If you’re battling First World War fatigue in this, the Centenary year, Duncan Rogers – our Publisher – picks the best Second World War books on our shelves to cleanse your military history palate this Christmas.
‘The Oder Front 1945 Volume 2. Documents, Reports & Personal Accounts’ by A Stephan Hamilton
Duncan says: “Published in mid-December, this is one of the best single-volume treatments of the nuts-and-bolts of how the Germans attempted to organise their defences east of Berlin – drawing on a mass of unpublished material.”
Breaking new ground in its operational-level detail of the German defence of the Oder Front between January and May 1945, Volume 2 pieces together the various orders, directives and command guidance issued by the Führer, Oberkommando der Wehrmacht (OKW), Oberkommando des Heeres (OKH) and Heeresgruppe Weichsel commanders to examine who drove military decisions and how they shaped Germany’s final defence in the east.
This work is an excellent companion to Volume 1 and fills an important gap in the history of German military operations during the last months of the war.
‘Stout Hearts. The British and Canadians in Normandy 1944’ by Ben Kite
Duncan says: “This is a detailed, but extremely readable account of how the British and Canadian forces functioned in Normandy – from the infantry through to the artillery, armour, and medical services – and much more besides.”
Stout Hearts is essential reading for those who wish to understand the ‘mechanics’ of battle. How does an army care for its wounded? How do combat engineers cross obstacles? How do tanks fight? How do air and naval forces support the army? But to understand what makes an army ‘tick’, you must also understand its people.
Therefore, explanations of tactics and techniques are not only well-illustrated with excellent photographs and high-quality maps, but also effectively combined with relevant accounts from the combatants themselves.
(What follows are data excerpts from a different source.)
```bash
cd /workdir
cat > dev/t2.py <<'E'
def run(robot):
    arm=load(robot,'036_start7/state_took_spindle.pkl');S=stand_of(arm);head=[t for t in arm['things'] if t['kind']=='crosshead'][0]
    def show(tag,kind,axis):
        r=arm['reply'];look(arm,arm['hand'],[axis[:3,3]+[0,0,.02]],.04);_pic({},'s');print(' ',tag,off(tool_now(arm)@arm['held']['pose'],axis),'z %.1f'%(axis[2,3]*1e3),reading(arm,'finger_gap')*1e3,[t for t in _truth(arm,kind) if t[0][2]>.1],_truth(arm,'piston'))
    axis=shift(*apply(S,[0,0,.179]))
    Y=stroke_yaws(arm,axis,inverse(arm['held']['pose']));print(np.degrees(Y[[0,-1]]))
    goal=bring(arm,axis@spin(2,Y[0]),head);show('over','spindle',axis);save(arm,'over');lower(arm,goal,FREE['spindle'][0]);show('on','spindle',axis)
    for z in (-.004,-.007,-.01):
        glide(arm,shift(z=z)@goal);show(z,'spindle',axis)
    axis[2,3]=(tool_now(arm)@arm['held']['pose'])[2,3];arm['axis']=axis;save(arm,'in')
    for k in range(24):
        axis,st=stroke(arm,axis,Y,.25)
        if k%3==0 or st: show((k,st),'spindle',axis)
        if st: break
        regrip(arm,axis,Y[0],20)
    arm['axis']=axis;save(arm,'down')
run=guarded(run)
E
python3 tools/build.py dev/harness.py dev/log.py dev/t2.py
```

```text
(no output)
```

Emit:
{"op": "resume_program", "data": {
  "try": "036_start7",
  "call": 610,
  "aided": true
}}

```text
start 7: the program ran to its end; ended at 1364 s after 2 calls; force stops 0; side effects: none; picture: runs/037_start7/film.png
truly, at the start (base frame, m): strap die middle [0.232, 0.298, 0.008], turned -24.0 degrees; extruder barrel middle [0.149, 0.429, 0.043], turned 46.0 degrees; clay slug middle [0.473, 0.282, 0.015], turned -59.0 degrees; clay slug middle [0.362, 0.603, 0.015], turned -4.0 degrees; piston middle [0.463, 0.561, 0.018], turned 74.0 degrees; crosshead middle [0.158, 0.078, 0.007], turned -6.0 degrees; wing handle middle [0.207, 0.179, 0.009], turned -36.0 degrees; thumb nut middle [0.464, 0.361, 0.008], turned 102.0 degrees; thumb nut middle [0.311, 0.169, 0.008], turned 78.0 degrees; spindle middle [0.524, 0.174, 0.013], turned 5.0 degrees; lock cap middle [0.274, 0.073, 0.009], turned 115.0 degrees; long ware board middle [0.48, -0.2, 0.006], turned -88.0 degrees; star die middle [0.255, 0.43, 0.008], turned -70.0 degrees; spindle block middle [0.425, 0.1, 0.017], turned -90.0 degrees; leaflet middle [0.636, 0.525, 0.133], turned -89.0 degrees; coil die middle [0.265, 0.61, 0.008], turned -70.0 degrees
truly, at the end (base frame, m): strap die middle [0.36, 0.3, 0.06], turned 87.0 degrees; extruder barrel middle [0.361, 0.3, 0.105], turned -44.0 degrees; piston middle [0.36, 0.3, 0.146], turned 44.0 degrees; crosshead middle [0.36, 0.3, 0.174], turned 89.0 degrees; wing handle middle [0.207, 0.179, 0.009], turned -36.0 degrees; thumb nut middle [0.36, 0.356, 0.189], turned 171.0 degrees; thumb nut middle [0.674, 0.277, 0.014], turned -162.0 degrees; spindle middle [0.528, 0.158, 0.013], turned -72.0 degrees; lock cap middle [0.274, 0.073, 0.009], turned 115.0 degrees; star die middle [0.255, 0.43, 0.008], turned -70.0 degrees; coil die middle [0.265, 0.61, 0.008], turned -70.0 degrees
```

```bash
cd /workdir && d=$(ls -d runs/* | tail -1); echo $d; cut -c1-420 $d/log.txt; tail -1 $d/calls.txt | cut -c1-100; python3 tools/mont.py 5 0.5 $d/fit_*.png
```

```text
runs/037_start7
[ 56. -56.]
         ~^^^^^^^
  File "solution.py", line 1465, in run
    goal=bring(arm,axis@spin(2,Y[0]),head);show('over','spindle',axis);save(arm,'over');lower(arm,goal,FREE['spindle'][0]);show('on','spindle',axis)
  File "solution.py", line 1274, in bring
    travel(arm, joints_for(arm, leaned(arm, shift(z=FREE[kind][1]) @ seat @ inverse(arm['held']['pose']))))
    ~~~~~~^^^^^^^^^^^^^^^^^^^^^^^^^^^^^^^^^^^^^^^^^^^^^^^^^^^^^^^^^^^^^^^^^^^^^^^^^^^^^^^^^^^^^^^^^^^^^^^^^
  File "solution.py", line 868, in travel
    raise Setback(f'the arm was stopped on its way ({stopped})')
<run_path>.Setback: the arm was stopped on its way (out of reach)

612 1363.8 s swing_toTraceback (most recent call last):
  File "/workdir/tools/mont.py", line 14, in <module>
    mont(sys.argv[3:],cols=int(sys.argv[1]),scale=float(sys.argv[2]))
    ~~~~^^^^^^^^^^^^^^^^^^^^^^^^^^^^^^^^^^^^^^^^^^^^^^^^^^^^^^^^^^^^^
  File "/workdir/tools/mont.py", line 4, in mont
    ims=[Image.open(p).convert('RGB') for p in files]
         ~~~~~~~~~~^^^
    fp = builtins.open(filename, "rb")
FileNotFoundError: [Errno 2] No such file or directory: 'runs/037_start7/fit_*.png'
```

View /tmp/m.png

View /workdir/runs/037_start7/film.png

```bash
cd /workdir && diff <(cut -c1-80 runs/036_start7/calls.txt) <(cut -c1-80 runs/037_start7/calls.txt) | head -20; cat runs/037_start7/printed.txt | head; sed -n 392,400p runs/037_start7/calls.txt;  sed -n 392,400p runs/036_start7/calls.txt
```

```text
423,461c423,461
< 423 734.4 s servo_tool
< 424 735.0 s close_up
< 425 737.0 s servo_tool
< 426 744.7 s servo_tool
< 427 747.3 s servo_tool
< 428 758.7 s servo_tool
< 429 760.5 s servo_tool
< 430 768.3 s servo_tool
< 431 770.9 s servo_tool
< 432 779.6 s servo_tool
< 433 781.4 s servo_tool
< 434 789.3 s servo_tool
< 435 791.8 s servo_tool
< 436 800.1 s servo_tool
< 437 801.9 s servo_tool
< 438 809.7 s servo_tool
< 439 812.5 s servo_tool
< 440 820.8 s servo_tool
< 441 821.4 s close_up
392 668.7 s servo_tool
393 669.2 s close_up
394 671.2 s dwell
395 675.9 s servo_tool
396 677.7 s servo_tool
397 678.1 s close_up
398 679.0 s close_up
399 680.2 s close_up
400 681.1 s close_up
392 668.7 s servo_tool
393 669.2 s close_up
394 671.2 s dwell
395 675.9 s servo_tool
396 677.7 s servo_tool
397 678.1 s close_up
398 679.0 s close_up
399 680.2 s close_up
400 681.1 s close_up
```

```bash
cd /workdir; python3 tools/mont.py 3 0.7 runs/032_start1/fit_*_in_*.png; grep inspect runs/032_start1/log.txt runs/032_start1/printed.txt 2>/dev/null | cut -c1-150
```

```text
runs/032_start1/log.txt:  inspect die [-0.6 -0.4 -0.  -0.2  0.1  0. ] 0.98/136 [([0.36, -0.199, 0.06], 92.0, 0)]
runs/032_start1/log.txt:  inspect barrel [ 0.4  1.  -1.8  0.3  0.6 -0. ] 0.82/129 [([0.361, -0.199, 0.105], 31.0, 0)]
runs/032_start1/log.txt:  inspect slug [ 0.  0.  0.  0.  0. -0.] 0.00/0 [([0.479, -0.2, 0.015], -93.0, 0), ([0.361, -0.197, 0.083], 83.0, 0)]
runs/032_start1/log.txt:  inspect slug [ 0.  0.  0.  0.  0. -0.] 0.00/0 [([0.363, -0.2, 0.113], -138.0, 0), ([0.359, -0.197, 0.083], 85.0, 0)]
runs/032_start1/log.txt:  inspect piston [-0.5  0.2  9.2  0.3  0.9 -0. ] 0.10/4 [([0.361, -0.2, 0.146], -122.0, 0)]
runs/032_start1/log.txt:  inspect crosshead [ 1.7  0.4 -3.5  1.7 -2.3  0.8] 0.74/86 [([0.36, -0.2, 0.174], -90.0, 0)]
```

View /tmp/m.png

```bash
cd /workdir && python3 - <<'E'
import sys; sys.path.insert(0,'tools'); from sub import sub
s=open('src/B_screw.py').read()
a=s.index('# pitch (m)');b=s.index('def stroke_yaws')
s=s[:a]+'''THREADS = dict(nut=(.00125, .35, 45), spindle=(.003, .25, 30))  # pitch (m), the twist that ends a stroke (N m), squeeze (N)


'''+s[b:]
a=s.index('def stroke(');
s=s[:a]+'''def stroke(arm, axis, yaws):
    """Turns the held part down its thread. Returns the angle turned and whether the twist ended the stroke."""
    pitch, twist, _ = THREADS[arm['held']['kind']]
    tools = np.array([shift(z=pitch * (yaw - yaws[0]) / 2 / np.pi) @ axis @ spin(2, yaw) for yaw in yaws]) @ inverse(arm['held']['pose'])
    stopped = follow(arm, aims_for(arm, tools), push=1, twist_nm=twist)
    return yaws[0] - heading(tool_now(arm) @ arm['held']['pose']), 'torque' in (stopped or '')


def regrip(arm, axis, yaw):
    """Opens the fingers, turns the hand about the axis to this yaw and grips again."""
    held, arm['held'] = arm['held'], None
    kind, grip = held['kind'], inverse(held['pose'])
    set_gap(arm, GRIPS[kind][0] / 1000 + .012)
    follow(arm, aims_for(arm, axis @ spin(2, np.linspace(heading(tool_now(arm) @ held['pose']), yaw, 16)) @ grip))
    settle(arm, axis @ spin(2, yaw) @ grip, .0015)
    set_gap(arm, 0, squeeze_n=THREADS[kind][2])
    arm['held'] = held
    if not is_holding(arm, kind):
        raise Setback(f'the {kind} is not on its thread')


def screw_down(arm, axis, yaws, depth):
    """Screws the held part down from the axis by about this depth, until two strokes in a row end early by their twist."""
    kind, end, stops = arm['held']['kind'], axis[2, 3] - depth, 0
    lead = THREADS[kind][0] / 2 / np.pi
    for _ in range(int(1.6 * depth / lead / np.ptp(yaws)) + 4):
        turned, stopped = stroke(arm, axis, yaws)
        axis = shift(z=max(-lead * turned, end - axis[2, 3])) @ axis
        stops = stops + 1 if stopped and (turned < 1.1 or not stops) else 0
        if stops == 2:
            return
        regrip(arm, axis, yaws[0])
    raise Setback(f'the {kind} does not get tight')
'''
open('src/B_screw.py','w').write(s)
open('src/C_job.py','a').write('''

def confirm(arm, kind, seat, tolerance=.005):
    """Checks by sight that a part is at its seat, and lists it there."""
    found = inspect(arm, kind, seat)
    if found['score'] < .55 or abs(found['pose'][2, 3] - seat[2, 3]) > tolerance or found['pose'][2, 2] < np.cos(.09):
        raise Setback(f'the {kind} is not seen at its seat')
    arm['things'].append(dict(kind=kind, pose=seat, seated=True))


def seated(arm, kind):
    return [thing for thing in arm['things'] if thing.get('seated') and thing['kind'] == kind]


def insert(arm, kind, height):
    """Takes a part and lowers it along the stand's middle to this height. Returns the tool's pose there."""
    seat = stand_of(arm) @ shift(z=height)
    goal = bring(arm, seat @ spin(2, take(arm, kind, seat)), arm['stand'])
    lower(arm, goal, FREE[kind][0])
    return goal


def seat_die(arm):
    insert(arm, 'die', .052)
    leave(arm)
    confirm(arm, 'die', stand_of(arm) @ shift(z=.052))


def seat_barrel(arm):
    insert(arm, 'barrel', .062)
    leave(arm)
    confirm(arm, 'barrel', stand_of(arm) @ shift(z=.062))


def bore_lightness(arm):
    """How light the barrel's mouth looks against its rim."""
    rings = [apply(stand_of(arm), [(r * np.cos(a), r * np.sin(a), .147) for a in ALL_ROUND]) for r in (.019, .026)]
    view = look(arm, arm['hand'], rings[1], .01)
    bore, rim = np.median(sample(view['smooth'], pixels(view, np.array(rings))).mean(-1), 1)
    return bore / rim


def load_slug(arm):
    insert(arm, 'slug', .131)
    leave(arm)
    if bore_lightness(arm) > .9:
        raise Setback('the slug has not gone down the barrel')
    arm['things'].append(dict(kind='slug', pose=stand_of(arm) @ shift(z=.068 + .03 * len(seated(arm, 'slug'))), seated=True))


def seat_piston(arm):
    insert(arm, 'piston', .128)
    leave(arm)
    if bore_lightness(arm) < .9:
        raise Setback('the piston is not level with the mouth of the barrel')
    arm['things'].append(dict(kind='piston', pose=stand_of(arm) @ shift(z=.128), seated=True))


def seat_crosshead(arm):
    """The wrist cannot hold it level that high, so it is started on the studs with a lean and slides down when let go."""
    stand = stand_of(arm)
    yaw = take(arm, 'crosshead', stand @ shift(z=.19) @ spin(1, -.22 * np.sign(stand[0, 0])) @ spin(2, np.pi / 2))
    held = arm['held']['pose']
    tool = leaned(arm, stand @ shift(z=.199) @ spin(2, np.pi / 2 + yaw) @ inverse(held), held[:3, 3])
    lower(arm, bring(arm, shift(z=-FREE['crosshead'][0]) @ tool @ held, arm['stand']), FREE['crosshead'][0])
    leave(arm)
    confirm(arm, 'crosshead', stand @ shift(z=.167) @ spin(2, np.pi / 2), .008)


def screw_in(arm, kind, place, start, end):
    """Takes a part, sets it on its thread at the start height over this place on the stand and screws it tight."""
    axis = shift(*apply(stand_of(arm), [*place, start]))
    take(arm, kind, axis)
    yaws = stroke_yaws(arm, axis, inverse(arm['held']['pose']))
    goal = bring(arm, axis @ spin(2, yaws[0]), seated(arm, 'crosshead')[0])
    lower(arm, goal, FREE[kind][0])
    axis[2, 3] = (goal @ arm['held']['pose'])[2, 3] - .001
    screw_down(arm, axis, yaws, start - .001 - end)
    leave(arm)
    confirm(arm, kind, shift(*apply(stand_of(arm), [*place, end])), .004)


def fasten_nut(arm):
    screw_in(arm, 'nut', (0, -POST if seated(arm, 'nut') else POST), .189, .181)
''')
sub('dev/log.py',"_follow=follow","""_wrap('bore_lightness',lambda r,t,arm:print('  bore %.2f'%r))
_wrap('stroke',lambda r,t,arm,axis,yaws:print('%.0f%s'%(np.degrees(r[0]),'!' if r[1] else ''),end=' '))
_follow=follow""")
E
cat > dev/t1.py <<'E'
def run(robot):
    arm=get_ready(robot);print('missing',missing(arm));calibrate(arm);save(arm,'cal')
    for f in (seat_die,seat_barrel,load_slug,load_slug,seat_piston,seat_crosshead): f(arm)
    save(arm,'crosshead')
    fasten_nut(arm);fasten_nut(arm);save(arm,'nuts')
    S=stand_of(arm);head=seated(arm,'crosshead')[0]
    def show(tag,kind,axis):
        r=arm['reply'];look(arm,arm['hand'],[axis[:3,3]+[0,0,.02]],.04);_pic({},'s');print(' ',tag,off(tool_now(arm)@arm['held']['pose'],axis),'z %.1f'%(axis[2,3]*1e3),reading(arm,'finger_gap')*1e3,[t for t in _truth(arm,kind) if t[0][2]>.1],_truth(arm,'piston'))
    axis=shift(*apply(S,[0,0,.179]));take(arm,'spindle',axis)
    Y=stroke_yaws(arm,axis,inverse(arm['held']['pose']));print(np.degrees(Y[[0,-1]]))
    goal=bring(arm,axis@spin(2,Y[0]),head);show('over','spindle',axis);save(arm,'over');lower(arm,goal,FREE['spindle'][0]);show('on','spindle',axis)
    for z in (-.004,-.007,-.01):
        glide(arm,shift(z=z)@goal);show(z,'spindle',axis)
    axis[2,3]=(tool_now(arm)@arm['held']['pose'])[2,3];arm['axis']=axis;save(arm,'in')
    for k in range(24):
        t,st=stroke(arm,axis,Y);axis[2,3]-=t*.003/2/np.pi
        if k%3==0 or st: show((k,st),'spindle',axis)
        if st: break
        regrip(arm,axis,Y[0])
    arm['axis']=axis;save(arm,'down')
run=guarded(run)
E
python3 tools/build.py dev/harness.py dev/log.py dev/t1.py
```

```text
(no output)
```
These dramatic stories of ordinary people doing extraordinary things are the strength of the book – bringing the campaign to life and entertaining the reader.
Duncan says: “Incredible 3D modelling.”
This title is the first in a series that employs a simple and effective concept to illustrate and describe the multiplicity of equipment and weapons systems used on the ground during the Second World War. Whilst many books have described such weapons and war matériel, Keith Ward’s unique abilities as a 3D technical artist bring these items to life. Illustrated throughout in full colour, here – in a single concise volume – are all major and many minor and less well-known items of German weaponry and equipment rendered precisely (including detailed cutaways showing their internal workings). Technical details are also provided. This is an essential volume for anyone interested in the German armed forces of the Second World War.
Duncan says: “Based firmly on Japanese sources, this provides a mass of information unavailable in any other Western-language book.”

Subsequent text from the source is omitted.